Es sind Bilder, die wohl auch Bernhard Lechner-Raith so bald nicht vergessen wird. Der Industriekaufmann saß im vierten Wagen des Zuges von Holzkirchen nach Rosenheim. "Die Verglasung der Deckenleuchte ist runtergekracht. Überall lagen Glasscherben herum, außerdem Dreck und Staub." Doch auch er kann den Zug alleine verlassen. Nur ein bisschen an der Lippe und am linken Bein habe er sich verletzt. Kurz nach dem Crash war er verwirrt, lief planlos durch das Gestrüpp neben den Waggons, sah Blitze, die aus der heruntergerissenen Hochspannungsleitung zuckten, und hatte deshalb Angst, sich dem Mann zu nähern, dessen Schmerzschreie er hören konnte.

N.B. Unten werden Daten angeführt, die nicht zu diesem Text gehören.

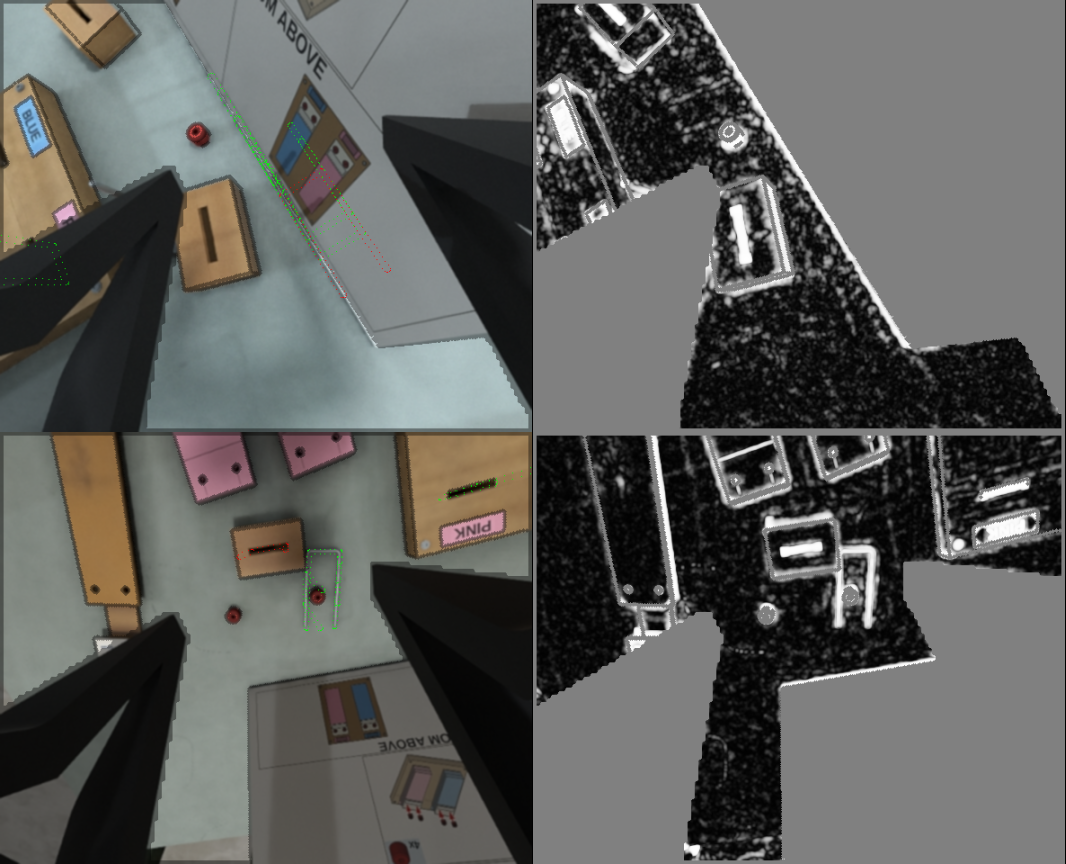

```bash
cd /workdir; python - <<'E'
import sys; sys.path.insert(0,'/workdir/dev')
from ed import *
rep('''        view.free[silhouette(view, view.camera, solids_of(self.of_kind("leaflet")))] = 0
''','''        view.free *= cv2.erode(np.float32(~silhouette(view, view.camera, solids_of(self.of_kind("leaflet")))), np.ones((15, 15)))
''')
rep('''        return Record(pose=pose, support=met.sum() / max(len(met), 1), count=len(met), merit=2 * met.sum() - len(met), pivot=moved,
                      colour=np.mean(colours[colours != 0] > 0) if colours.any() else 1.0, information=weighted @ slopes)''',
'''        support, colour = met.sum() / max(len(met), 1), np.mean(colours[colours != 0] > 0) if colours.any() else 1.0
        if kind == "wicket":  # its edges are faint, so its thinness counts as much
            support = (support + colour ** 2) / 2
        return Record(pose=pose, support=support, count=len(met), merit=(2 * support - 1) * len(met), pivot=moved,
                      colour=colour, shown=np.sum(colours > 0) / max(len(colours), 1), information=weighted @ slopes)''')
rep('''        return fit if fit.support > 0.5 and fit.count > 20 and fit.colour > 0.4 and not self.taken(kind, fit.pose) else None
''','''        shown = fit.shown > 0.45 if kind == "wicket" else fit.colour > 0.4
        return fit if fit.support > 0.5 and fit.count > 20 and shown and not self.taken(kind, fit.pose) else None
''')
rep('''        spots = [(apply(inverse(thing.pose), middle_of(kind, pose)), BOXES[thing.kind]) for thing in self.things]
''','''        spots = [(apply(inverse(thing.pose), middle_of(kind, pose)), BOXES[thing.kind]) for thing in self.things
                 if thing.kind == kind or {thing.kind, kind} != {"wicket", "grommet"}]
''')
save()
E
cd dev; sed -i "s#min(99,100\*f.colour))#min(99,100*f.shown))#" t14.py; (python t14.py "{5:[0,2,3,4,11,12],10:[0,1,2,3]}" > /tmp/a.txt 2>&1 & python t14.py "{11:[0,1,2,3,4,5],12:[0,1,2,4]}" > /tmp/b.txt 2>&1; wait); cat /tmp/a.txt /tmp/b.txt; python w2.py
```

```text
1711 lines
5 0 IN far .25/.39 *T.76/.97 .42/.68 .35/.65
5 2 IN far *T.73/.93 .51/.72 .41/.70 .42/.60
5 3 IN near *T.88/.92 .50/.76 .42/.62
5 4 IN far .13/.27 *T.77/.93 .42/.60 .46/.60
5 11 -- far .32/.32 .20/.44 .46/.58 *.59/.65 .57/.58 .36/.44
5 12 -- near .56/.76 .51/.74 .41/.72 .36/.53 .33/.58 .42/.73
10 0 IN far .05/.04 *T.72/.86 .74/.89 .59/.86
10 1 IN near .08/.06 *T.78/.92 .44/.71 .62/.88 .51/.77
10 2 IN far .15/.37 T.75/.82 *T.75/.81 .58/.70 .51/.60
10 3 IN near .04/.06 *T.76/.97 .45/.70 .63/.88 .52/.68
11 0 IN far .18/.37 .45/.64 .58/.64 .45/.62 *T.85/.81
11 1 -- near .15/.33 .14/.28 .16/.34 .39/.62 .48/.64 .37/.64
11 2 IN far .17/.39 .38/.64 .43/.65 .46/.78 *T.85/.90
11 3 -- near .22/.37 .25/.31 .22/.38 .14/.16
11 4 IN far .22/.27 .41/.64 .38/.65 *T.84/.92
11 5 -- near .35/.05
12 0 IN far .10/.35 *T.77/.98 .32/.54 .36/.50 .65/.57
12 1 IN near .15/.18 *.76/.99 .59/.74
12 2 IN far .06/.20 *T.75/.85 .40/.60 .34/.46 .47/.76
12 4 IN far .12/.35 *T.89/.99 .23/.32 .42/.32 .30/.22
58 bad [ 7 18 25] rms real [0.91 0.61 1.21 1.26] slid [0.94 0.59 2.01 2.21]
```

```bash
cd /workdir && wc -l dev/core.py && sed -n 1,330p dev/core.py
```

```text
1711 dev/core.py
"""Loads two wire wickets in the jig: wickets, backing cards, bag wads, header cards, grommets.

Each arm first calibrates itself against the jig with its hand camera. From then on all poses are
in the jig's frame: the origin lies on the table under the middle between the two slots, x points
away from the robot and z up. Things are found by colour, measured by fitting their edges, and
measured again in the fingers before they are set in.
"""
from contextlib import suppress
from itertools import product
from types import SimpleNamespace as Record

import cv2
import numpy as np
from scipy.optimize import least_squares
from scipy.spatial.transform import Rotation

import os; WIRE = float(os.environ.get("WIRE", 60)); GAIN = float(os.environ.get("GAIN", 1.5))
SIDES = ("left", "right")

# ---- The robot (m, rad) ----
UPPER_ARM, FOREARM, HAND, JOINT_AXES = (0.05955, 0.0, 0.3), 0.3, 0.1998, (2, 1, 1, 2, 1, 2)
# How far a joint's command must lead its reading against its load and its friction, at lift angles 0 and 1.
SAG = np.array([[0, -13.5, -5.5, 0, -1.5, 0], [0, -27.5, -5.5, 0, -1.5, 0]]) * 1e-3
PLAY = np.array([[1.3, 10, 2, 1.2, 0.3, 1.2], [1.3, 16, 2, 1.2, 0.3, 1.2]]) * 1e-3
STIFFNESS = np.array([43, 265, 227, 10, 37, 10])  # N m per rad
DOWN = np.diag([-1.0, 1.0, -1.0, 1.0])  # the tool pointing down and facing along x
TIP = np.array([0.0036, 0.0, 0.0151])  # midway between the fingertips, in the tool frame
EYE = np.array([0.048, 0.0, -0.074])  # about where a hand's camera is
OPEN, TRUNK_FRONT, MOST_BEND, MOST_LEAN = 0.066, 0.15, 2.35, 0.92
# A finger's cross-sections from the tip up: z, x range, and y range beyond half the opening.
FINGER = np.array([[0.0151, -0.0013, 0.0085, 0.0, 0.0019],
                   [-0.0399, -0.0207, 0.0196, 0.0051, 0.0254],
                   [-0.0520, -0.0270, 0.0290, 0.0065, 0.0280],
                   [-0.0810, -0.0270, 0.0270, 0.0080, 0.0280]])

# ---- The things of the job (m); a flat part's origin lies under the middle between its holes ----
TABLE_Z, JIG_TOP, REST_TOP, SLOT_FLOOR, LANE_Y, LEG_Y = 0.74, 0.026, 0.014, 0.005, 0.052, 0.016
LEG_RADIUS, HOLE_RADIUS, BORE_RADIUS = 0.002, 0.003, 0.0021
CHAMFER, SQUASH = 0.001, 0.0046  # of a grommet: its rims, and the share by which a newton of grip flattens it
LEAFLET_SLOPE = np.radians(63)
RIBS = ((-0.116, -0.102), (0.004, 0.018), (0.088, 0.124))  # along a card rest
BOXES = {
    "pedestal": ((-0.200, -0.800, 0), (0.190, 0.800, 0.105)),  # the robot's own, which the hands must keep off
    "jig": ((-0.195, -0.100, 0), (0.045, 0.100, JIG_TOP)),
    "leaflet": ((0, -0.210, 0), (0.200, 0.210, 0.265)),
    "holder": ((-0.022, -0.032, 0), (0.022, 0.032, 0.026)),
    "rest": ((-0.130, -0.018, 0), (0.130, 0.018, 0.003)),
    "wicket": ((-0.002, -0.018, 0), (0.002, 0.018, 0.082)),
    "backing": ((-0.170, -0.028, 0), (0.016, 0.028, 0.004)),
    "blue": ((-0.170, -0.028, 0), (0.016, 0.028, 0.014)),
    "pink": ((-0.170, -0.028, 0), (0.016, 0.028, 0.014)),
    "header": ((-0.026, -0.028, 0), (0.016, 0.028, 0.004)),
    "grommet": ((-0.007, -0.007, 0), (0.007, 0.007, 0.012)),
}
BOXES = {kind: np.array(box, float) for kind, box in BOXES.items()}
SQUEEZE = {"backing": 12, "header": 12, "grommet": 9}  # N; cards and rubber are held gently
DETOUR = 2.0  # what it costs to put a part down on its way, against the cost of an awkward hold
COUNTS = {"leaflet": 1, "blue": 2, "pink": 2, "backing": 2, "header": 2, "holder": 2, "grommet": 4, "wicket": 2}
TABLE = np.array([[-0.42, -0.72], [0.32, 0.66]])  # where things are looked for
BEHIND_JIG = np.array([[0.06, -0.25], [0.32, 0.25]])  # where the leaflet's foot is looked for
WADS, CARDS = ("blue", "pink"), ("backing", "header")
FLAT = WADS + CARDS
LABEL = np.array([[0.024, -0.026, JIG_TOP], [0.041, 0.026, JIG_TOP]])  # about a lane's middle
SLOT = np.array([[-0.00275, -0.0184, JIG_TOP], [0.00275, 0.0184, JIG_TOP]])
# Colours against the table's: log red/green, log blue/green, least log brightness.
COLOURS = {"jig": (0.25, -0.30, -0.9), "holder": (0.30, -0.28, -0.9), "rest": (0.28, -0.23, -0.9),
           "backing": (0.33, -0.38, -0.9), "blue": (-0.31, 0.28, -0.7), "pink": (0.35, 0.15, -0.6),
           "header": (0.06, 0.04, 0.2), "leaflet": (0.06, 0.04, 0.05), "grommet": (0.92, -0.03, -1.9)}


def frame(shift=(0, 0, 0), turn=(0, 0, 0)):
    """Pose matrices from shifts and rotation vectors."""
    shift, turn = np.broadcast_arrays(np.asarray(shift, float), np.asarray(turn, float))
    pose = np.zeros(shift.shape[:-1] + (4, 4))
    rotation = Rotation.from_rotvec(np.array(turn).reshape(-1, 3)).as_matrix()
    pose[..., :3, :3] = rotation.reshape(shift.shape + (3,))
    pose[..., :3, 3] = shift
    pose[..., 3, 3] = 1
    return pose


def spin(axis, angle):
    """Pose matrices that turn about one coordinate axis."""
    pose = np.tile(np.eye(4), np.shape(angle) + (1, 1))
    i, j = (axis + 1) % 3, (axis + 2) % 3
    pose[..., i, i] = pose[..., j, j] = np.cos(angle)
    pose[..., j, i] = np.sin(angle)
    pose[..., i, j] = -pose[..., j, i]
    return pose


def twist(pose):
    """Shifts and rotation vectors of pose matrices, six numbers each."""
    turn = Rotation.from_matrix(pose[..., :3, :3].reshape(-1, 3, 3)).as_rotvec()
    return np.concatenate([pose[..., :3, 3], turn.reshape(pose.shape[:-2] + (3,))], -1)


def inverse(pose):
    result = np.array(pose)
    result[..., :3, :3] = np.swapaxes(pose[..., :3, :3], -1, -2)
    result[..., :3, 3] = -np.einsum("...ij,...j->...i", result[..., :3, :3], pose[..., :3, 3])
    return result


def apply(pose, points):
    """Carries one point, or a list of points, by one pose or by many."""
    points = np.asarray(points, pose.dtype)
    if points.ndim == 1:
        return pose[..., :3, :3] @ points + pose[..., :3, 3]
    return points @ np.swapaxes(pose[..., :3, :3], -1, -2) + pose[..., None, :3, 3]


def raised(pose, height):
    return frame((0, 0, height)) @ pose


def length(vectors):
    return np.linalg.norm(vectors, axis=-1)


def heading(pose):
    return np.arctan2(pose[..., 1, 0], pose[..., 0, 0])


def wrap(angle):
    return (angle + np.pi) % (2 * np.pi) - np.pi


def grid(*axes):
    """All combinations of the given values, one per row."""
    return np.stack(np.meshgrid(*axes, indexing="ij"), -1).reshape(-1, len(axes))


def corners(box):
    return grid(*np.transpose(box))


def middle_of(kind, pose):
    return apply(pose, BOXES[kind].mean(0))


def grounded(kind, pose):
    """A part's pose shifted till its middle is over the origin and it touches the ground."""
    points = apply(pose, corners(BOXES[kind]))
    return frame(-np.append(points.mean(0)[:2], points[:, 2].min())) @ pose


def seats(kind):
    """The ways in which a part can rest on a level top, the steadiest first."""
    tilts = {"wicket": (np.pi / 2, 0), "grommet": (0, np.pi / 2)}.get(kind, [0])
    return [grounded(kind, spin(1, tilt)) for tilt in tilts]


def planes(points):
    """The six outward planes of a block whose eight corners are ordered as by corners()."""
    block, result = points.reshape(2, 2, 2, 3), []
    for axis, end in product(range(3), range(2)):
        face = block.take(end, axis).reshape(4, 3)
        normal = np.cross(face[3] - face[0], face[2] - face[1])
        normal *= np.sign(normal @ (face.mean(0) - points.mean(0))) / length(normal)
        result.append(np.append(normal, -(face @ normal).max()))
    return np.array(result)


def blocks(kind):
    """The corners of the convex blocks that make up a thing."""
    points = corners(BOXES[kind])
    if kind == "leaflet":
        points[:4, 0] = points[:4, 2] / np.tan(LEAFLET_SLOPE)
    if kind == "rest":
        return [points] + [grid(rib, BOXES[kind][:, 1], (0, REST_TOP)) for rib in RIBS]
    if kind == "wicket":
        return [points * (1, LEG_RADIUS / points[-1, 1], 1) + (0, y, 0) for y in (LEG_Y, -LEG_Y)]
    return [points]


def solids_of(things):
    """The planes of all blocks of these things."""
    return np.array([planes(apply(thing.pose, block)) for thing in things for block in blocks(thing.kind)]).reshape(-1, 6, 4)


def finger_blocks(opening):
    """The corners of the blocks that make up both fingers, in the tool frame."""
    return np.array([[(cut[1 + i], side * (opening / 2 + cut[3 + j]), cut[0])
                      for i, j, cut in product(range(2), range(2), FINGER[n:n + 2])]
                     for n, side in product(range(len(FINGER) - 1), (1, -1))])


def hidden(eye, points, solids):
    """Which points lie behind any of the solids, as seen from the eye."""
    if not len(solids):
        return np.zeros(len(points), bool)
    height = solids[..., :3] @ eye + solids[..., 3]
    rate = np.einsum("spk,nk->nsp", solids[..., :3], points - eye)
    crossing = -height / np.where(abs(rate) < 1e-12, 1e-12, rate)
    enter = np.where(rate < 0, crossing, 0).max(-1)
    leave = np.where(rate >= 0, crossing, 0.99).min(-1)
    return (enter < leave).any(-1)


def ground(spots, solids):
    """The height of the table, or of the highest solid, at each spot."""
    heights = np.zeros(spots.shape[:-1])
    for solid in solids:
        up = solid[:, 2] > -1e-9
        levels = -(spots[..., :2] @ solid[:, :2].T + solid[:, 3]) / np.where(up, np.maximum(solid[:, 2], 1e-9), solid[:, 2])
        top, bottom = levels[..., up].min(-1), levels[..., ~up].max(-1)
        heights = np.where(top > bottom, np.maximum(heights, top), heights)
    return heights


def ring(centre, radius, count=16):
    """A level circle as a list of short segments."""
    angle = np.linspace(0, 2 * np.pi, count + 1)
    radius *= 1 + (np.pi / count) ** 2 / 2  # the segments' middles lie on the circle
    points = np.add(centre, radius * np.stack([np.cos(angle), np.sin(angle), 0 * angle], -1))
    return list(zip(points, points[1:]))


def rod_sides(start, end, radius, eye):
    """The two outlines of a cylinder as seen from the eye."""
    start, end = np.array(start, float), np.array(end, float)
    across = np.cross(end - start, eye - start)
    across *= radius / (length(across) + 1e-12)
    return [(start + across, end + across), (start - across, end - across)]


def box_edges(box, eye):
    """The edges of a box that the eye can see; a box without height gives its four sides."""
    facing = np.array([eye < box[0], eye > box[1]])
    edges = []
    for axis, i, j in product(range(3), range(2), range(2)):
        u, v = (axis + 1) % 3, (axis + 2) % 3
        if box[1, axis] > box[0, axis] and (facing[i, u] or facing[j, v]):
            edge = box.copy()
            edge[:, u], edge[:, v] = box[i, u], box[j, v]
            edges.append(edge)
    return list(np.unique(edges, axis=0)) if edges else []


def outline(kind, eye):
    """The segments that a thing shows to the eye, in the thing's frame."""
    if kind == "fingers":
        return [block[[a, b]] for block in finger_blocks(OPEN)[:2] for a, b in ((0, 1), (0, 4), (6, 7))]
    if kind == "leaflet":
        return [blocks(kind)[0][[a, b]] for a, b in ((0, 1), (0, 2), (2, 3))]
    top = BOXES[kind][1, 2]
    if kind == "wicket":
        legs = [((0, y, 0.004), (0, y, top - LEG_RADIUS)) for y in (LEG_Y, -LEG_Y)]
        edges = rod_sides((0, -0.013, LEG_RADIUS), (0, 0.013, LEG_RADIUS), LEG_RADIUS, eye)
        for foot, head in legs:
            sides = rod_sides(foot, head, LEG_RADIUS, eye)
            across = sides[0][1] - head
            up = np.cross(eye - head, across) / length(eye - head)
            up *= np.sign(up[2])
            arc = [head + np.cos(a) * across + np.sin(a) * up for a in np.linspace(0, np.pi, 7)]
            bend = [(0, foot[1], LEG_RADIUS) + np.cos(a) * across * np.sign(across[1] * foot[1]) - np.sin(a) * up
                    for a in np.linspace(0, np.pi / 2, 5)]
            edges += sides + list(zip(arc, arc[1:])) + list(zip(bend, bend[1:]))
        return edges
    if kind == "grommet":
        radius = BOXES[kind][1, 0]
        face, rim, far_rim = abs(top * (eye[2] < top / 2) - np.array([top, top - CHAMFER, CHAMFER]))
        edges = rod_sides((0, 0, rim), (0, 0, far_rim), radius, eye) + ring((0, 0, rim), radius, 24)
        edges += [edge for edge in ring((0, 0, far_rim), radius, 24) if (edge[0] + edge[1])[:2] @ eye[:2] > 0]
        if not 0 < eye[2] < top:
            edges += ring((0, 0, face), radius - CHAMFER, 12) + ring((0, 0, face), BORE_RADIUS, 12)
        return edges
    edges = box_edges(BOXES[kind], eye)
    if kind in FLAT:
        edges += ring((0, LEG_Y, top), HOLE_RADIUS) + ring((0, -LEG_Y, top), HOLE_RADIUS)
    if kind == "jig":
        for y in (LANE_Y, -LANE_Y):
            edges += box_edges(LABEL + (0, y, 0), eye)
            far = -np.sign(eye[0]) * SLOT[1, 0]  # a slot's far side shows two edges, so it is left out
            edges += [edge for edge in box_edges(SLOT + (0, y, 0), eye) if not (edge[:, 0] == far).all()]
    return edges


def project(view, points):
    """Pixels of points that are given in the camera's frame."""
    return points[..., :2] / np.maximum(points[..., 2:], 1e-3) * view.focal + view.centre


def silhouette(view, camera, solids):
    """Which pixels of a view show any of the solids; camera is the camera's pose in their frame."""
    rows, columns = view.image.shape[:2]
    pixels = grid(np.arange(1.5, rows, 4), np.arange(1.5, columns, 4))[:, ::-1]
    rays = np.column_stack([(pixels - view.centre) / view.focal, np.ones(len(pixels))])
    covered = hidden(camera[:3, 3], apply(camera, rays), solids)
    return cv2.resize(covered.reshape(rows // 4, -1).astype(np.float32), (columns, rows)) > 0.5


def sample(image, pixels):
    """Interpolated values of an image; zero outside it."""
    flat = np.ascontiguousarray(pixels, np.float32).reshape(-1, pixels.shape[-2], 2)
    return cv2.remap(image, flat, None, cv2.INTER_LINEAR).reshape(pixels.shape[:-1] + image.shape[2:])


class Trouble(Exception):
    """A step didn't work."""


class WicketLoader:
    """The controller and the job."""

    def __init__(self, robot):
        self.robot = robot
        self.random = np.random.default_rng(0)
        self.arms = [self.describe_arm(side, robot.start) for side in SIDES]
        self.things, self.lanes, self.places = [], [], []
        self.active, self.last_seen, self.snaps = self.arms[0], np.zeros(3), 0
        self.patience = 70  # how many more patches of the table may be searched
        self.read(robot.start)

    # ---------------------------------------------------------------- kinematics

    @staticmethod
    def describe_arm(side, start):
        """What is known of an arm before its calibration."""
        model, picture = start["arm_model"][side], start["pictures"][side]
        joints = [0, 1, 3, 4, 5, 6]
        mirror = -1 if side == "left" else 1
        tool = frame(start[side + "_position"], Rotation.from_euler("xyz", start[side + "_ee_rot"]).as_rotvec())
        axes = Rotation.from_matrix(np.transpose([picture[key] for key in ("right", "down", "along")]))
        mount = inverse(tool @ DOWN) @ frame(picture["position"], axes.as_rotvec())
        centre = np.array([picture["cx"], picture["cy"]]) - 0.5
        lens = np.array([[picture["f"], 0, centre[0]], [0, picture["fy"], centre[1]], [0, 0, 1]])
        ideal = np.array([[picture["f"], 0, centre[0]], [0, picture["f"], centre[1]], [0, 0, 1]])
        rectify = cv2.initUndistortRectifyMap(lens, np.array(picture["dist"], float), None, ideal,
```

Am Abend war Bernhard Lechner-Raith noch einmal zurückgekommen, auf die Brücke zwischen Bad Aibling und Pullach, nur wenige hundert Meter von der Unglücksstelle entfernt. Viele Rettungskräfte und Presseleute waren bereits abgezogen. Andere, die mit ihm im Zug gesessen haben, haben sich noch bei einem Gottesdienst in der Pfarrkirche Mariä Himmelfahrt getroffen. "Danke, dass Du mich heute geschützt hast", steht in einem Buch, das im Eingangsbereich ausgelegt ist. "Schütze auch bitte die Verletzten von heute."

Franz Tieber sah sich noch im Fernsehen die Pressekonferenz an. "Die Unfallursache spielt für mich insofern eine Rolle, weil man das kein zweites Mal erleben will." In einen Zug einsteigen wird der Product-Lifecycle-Manager aber auf alle Fälle wieder: "Ich bin ja auch sofort wieder Auto gefahren." 2002 war auf der A9 bei Pfaffenhofen eine Baustellentür knapp unter der Windschutzscheibe in sein Auto eingeschlagen, auch damals blieb er fast unverletzt. "Es gibt ein Risiko im Leben, dem kann man einfach nicht ausweichen."